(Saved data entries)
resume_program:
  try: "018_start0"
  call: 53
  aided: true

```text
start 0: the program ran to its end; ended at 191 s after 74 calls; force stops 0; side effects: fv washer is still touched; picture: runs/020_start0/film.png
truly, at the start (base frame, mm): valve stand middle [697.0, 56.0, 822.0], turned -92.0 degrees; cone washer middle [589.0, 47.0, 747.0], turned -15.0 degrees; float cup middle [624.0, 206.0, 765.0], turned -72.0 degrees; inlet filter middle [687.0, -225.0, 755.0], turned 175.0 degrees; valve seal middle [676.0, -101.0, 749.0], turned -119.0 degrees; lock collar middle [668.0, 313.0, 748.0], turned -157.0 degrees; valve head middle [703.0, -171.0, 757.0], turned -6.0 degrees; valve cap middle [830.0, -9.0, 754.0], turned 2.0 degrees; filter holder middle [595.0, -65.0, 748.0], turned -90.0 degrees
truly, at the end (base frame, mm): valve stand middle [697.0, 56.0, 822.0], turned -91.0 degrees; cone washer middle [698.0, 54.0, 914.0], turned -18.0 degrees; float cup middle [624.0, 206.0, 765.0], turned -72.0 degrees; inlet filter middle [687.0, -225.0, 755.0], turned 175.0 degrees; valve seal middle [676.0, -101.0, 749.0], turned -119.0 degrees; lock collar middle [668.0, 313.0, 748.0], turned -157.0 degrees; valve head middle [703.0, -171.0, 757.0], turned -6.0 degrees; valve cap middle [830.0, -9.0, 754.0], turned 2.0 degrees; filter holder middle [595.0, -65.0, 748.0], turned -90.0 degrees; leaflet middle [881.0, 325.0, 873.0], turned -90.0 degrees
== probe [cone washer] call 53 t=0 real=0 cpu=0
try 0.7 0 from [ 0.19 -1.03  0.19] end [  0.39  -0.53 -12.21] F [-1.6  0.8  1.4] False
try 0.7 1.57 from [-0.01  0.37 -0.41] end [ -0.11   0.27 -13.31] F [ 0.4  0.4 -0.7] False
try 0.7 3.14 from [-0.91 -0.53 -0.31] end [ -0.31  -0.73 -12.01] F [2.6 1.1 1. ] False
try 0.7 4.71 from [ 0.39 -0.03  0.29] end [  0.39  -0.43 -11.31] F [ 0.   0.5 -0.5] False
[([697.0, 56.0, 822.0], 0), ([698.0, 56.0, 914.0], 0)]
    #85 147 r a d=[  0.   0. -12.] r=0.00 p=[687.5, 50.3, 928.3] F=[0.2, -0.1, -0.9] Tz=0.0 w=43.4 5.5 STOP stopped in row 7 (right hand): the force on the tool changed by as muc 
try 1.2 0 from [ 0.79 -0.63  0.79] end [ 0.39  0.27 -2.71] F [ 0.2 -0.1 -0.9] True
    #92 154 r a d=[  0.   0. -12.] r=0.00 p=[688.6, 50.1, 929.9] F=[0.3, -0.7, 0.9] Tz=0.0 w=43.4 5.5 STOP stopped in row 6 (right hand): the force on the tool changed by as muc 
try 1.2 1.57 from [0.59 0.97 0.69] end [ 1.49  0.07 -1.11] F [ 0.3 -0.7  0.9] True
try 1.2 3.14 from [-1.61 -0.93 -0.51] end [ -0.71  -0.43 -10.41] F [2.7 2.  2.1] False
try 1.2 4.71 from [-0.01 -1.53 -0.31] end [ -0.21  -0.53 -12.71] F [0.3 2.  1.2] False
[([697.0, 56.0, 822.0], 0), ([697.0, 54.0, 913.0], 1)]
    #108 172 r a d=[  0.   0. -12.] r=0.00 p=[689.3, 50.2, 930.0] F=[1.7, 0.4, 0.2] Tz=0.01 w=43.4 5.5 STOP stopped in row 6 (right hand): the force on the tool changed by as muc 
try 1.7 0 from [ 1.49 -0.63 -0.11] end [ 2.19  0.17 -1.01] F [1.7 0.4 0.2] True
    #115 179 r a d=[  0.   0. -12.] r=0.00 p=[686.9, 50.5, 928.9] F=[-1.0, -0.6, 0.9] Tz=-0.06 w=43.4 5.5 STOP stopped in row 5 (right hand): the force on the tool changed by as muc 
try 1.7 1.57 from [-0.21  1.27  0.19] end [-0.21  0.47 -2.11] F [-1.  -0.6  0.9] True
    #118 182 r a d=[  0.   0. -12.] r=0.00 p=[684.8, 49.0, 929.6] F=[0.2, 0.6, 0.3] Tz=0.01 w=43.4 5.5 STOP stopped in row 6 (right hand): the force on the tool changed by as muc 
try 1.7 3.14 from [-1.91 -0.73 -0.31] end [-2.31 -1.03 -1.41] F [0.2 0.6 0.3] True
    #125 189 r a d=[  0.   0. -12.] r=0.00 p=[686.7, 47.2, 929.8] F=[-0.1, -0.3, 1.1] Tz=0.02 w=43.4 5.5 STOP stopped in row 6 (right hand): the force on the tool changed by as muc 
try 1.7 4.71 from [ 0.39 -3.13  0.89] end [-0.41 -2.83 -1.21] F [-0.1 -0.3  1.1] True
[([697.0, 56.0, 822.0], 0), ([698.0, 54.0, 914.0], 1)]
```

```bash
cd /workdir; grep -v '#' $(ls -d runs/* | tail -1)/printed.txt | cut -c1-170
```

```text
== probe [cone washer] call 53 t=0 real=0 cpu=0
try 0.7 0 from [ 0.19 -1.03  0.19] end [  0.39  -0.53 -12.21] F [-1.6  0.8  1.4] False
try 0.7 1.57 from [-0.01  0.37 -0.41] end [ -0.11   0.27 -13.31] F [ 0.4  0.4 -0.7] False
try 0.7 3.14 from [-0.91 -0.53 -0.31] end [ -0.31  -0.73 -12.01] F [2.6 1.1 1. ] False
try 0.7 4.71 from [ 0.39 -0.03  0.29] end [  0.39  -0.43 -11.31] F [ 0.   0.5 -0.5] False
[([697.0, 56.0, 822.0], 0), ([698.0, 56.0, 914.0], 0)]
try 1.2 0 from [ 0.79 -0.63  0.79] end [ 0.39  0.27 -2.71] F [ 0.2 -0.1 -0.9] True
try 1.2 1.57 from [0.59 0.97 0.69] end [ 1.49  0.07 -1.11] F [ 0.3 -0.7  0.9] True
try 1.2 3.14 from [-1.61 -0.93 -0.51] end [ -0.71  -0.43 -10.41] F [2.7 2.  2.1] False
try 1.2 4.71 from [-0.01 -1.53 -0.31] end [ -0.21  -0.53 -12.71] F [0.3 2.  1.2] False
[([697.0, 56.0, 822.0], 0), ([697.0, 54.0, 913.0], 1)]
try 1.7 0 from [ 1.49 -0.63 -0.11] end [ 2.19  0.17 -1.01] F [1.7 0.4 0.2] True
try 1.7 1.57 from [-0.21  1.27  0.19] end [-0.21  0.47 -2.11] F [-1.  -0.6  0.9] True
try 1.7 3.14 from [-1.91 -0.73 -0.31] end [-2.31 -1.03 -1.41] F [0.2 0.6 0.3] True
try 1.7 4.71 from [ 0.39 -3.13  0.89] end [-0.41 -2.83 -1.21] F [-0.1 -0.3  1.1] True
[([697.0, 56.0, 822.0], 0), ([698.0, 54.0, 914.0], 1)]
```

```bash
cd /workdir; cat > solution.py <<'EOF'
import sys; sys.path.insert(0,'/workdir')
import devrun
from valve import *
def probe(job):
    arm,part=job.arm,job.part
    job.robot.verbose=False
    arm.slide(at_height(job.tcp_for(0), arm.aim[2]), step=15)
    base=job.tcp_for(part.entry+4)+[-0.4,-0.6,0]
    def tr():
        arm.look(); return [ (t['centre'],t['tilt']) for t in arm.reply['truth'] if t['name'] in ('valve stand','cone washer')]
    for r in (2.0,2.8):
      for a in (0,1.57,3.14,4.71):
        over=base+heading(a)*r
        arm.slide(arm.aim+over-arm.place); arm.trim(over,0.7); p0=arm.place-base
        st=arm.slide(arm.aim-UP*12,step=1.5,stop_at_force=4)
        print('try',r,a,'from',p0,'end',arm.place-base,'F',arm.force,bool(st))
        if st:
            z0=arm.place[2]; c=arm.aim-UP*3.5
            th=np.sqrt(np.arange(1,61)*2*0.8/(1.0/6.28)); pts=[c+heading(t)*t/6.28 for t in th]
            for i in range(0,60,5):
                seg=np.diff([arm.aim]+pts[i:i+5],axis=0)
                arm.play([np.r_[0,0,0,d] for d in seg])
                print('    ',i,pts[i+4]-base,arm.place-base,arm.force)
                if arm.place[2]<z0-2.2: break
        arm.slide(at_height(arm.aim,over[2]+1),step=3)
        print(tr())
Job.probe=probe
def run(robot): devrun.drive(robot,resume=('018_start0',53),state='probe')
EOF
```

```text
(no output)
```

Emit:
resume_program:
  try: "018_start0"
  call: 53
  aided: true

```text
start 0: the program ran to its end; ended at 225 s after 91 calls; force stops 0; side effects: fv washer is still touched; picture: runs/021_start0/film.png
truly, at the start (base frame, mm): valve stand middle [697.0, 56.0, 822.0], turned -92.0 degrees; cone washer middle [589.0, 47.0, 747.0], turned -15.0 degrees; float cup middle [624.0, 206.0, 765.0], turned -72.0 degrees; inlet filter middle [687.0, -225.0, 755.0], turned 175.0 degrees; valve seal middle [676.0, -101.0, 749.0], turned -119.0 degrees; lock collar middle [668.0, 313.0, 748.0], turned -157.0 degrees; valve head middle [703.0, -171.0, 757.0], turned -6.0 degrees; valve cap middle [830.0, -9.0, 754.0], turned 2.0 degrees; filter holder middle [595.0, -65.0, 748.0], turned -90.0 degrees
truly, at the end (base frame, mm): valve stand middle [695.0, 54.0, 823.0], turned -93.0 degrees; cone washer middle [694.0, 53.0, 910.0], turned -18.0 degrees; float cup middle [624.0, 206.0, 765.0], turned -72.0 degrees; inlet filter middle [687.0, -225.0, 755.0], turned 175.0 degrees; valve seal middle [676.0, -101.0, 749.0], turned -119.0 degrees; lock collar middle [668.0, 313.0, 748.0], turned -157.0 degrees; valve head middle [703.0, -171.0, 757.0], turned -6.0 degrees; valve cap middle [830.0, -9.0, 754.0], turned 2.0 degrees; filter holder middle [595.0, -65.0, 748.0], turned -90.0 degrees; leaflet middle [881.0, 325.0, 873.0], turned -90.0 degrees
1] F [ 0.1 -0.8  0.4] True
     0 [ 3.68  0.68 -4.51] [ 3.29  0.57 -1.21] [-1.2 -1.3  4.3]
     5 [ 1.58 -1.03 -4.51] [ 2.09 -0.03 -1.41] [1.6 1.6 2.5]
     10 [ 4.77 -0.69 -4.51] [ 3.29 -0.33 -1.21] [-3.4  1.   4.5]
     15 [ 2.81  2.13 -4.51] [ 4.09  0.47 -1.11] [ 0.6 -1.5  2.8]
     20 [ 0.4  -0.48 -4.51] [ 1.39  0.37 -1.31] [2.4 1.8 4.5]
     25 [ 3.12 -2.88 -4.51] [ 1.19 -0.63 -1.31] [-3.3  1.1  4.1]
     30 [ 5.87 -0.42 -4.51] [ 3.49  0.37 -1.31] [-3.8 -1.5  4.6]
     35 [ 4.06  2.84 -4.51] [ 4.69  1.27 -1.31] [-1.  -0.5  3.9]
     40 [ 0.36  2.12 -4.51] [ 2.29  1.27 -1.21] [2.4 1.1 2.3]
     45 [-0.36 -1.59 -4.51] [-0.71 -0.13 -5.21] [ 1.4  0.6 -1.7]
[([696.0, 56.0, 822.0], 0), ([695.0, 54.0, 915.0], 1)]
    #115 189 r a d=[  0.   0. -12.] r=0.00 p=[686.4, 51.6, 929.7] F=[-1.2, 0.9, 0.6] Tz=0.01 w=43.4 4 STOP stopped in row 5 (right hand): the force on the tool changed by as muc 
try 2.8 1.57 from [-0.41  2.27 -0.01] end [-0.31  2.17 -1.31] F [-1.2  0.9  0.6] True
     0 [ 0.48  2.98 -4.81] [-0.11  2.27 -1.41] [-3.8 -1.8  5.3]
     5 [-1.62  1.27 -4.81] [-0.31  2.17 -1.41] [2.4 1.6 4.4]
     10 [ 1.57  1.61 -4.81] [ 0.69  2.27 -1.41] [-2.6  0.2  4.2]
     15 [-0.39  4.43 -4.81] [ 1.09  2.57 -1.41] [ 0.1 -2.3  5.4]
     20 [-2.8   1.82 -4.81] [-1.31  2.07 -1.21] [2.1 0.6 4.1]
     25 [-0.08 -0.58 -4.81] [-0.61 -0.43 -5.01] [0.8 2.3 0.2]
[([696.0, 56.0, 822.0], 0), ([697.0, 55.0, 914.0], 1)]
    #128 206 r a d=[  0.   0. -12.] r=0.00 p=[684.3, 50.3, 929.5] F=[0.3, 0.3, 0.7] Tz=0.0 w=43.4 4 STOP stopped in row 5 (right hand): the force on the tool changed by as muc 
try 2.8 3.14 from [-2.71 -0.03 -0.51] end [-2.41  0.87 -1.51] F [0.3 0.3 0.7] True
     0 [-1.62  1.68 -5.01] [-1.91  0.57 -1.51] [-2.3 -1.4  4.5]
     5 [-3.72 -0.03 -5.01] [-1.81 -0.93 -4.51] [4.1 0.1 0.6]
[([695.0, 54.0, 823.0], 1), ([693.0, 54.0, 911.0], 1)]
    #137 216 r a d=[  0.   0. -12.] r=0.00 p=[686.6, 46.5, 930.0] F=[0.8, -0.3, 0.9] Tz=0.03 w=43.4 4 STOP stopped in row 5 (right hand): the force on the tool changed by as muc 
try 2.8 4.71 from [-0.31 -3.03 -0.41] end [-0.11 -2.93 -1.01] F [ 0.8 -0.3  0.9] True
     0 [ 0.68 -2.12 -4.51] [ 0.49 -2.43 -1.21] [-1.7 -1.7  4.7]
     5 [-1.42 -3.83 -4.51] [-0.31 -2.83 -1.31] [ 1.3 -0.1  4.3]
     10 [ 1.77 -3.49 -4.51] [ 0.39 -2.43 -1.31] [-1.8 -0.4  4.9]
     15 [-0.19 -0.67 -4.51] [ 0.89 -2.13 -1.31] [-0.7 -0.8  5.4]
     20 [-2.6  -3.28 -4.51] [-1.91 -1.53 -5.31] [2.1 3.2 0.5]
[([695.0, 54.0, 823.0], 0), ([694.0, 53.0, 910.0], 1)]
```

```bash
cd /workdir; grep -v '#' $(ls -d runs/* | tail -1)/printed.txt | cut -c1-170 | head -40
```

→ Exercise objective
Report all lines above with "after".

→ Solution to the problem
start 0: the program ran to its end; ended at 191 s after 74 calls; force stops 0; side effects: fv washer is still touched; picture: runs/020_start0/film.png
start 0: the program ran to its end; ended at 225 s after 91 calls; force stops 0; side effects: fv washer is still touched; picture: runs/021_start0/film.png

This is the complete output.